The Service Modes pattern can also be used to specify service brokering components and their requirements or capabilities. The LTSA WS-Engineer + Modes tool provides transformations from service mode models to service brokering requirements and capability specifications. The transformations generate documents which are deployed on to a runtime broker. Thus, at runtime the requirements documents are used by service clients to create a new brokering session and trigger discovery of required services. Capabilities may also be registered with the service broker, which offers provided services and adds service capability to discoverable services.
Up to very recently, Web services messaging standards used to capture a different subset of non-functional parameters making even closely related standards incompatible with each other. Also the service developer had to specify service configurations at a very low technical level. To tackle these problems, we propose a model-driven approach to efficiently design and deploy standards-compliant service configurations with non-functional parameters.

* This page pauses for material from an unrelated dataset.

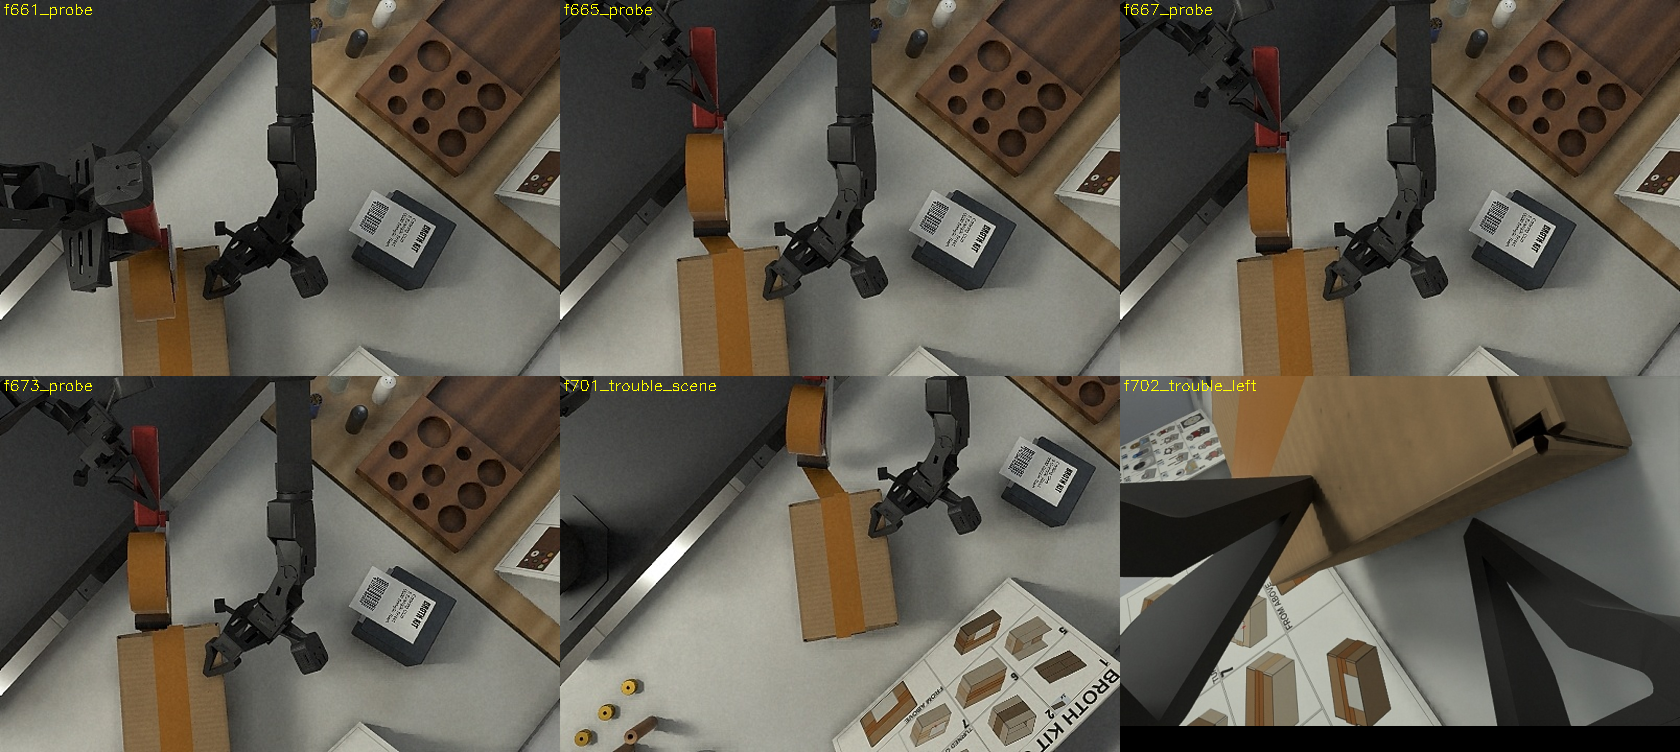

From such engineering models, we automatically generate service descriptors (WSDL) and configuration descriptors for standard platforms like Apache Axis, including the definition of non-functional requirements, and server-side deployment artifacts. Our method is based on customizable model transformations which allow the developer to describe non-functional requirements in UML4SOA and generate different analysis and deployment code, also allowing an early estimation of the performability of a given middleware configuration.
BliteC is a software tool for supporting a rapid and easy development of WS-BPEL applications. BliteC translates service orchestrations written in Blite, a formal language inspired to but simpler than WS-BPEL, into executable WS-BPEL programs. The tool simplifies the task of developing WS-BPEL applications because Blite provides a textual programming notation and is equipped with an unambiguous semantics, while BliteC properly packages the produced files to be readily deployed and executed in a WS-BPEL engine.